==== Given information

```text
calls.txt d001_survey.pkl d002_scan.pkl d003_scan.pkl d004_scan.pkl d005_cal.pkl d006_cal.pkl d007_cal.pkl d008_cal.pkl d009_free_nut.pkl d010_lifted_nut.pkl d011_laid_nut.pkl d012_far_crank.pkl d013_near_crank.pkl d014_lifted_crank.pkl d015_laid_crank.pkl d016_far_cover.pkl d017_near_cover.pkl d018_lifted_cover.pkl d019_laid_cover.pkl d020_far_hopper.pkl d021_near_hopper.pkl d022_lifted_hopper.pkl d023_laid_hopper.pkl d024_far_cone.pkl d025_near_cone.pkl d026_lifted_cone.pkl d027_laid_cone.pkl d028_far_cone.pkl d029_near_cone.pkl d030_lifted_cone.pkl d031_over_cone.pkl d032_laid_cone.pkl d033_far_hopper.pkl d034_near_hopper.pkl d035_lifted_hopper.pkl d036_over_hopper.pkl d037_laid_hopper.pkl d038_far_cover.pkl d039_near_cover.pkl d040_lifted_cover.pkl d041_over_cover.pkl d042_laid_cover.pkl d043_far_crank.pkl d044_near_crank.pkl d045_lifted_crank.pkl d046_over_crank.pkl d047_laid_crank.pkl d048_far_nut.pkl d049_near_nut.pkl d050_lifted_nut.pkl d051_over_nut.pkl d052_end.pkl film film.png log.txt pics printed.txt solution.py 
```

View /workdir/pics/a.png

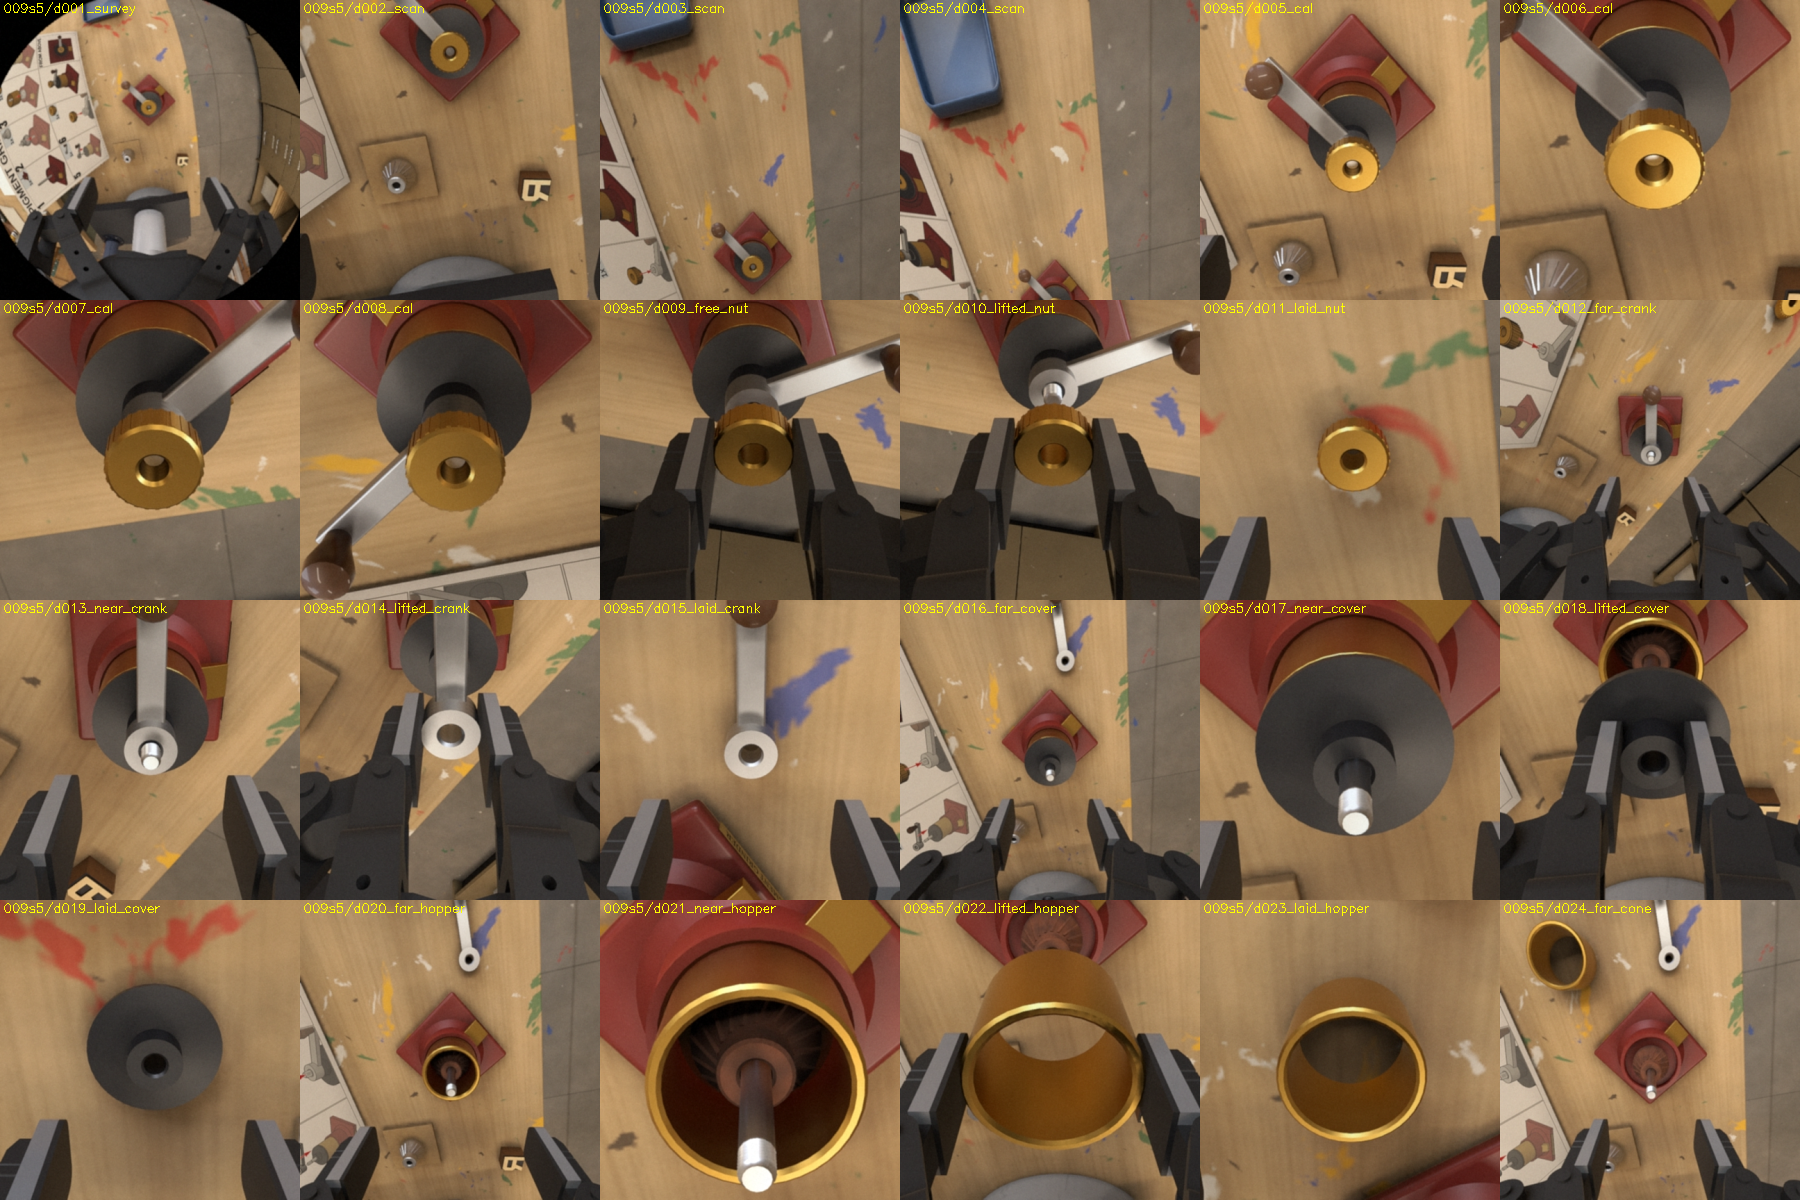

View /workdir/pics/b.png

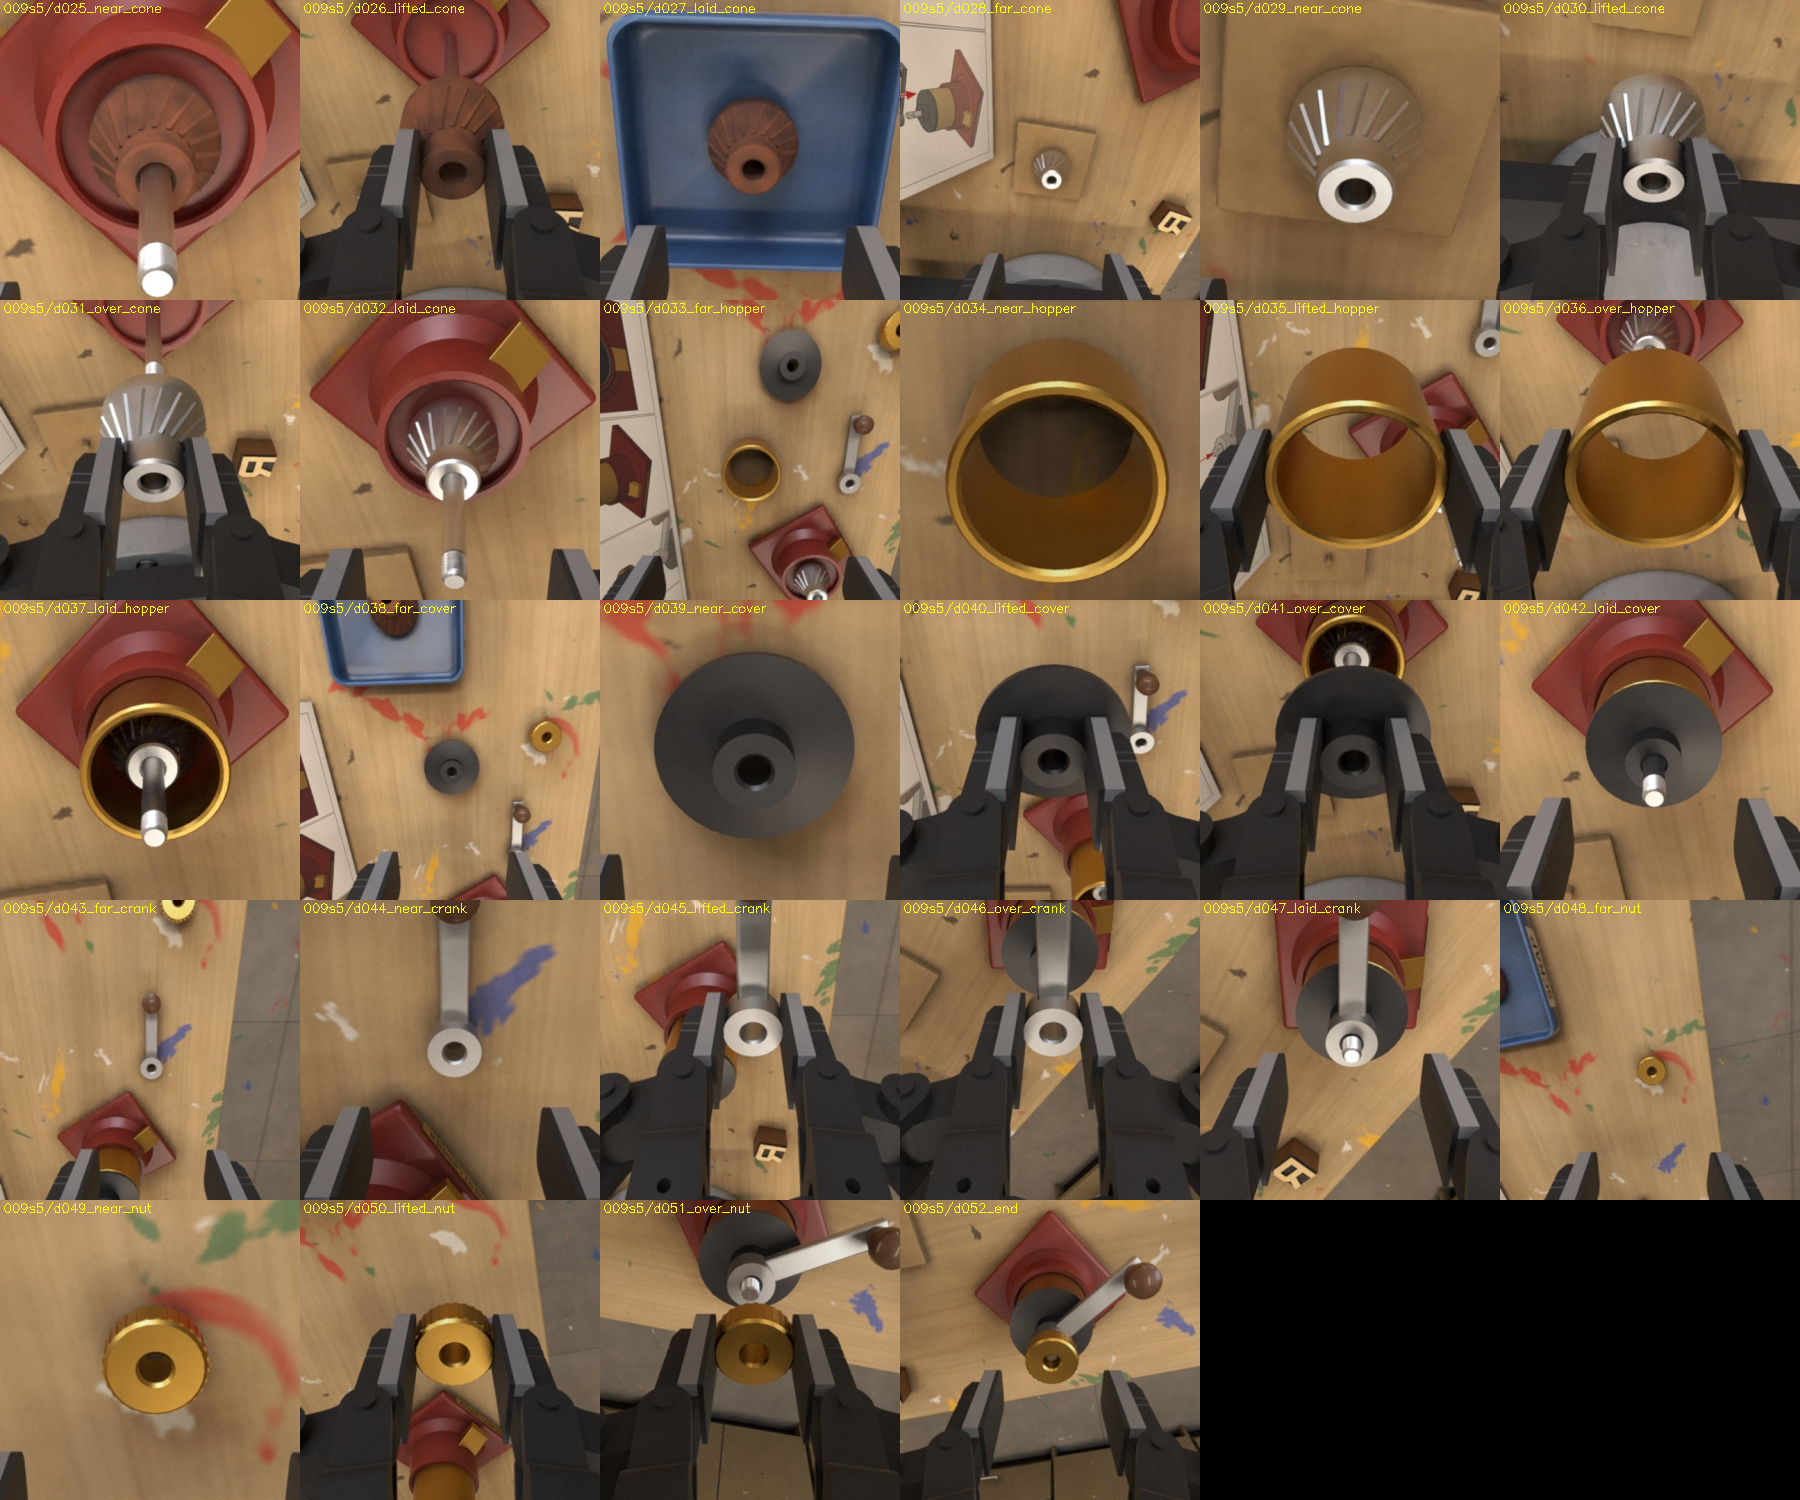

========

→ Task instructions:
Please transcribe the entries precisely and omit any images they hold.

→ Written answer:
```text
calls.txt d001_survey.pkl d002_scan.pkl d003_scan.pkl d004_scan.pkl d005_cal.pkl d006_cal.pkl d007_cal.pkl d008_cal.pkl d009_free_nut.pkl d010_lifted_nut.pkl d011_laid_nut.pkl d012_far_crank.pkl d013_near_crank.pkl d014_lifted_crank.pkl d015_laid_crank.pkl d016_far_cover.pkl d017_near_cover.pkl d018_lifted_cover.pkl d019_laid_cover.pkl d020_far_hopper.pkl d021_near_hopper.pkl d022_lifted_hopper.pkl d023_laid_hopper.pkl d024_far_cone.pkl d025_near_cone.pkl d026_lifted_cone.pkl d027_laid_cone.pkl d028_far_cone.pkl d029_near_cone.pkl d030_lifted_cone.pkl d031_over_cone.pkl d032_laid_cone.pkl d033_far_hopper.pkl d034_near_hopper.pkl d035_lifted_hopper.pkl d036_over_hopper.pkl d037_laid_hopper.pkl d038_far_cover.pkl d039_near_cover.pkl d040_lifted_cover.pkl d041_over_cover.pkl d042_laid_cover.pkl d043_far_crank.pkl d044_near_crank.pkl d045_lifted_crank.pkl d046_over_crank.pkl d047_laid_crank.pkl d048_far_nut.pkl d049_near_nut.pkl d050_lifted_nut.pkl d051_over_nut.pkl d052_end.pkl film film.png log.txt pics printed.txt solution.py 
```

View /workdir/pics/a.png


View /workdir/pics/b.png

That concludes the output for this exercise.